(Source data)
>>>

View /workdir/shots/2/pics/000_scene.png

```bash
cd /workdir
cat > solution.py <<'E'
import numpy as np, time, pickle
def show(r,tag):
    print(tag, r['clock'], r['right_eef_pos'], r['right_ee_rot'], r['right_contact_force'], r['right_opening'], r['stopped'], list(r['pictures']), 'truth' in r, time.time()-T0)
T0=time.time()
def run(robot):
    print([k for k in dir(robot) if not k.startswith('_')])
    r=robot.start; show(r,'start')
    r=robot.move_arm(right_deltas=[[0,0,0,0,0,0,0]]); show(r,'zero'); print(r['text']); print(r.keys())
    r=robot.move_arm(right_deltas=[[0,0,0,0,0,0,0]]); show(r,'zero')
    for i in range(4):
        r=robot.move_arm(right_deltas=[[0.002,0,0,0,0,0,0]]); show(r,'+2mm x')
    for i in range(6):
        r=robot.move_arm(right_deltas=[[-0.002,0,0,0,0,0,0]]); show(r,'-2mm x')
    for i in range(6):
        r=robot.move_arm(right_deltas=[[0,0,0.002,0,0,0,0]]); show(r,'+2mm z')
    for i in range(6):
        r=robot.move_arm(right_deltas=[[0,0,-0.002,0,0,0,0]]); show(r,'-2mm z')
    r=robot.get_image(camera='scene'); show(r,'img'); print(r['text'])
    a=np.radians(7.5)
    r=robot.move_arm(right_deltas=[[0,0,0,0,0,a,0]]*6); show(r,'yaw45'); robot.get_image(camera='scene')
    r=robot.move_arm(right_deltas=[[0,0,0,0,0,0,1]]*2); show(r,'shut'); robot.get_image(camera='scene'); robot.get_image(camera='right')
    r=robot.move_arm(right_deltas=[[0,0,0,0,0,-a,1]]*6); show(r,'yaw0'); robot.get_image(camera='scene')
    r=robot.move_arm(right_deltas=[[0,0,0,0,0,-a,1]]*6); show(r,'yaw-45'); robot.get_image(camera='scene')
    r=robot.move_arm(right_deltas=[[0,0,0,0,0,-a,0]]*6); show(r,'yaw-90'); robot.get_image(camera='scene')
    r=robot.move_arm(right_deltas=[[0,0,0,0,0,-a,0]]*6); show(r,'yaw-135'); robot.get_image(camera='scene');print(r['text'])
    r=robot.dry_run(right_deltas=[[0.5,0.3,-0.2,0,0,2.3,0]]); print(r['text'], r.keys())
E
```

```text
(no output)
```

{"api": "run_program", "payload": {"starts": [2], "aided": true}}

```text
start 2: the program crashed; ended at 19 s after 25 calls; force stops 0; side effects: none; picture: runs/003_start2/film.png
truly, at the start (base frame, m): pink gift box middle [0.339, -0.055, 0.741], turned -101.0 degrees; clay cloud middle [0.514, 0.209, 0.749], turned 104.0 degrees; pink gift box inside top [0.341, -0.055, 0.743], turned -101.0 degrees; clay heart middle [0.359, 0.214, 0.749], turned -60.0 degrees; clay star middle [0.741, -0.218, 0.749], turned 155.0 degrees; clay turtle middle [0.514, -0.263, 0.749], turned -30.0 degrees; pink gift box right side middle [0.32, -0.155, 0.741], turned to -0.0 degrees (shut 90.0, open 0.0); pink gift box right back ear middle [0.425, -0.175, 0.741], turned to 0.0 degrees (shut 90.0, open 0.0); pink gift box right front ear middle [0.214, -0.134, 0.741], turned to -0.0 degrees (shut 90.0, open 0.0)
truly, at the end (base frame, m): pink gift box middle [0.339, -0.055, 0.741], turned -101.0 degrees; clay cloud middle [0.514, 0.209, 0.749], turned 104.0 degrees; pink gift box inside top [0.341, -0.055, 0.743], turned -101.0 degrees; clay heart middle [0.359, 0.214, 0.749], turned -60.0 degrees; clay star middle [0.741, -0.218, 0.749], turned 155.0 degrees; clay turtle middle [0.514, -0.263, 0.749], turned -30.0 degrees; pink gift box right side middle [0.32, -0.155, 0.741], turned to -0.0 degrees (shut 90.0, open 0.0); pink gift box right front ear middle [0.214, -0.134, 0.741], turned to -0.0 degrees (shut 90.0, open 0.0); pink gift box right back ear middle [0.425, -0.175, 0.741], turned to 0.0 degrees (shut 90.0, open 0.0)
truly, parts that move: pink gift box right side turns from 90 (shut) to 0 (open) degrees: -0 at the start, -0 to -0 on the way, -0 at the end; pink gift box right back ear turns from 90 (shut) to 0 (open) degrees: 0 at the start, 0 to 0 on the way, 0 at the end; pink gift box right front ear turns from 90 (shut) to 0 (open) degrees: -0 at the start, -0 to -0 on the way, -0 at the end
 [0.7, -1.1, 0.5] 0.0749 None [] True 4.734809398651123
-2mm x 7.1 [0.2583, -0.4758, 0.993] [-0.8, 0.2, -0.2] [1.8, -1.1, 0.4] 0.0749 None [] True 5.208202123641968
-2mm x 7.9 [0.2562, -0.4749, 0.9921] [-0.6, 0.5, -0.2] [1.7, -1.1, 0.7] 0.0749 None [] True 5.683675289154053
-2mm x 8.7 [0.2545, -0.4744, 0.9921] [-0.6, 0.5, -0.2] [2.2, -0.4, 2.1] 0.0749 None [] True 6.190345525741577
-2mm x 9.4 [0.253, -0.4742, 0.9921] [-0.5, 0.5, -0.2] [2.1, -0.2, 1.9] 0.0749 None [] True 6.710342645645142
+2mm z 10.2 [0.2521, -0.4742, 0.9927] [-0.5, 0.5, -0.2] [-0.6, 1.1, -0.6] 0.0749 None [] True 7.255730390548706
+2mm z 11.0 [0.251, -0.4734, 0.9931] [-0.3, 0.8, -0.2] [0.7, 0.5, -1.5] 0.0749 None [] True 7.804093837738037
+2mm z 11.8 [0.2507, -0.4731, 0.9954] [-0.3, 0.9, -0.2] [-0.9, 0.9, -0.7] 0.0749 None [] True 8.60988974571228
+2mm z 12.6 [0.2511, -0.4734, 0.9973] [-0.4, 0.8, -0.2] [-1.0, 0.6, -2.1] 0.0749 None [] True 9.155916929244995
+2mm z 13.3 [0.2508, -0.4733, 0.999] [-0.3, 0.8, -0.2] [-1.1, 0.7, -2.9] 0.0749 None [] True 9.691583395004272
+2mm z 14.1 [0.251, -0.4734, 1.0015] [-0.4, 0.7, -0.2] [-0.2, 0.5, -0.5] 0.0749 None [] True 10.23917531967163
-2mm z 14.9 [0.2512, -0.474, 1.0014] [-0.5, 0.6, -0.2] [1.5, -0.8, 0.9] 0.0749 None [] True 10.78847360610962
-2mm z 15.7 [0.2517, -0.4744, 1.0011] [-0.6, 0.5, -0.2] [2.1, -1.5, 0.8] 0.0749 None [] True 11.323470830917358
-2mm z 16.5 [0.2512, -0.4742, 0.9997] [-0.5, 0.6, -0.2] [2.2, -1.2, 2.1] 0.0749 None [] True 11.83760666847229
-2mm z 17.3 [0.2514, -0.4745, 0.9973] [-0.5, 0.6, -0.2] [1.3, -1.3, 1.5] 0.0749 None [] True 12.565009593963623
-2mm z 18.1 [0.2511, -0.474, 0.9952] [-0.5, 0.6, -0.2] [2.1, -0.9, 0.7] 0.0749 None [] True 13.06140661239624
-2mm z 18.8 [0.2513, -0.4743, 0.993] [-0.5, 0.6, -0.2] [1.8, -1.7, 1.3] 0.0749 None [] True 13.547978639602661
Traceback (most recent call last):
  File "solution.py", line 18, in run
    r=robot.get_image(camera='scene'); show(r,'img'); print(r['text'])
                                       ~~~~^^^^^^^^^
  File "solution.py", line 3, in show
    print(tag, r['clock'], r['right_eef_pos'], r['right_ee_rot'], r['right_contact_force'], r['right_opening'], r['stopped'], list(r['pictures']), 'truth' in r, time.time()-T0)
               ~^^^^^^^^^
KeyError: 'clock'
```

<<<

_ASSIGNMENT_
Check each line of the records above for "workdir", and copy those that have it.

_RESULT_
View /workdir/shots/2/pics/000_scene.png
cd /workdir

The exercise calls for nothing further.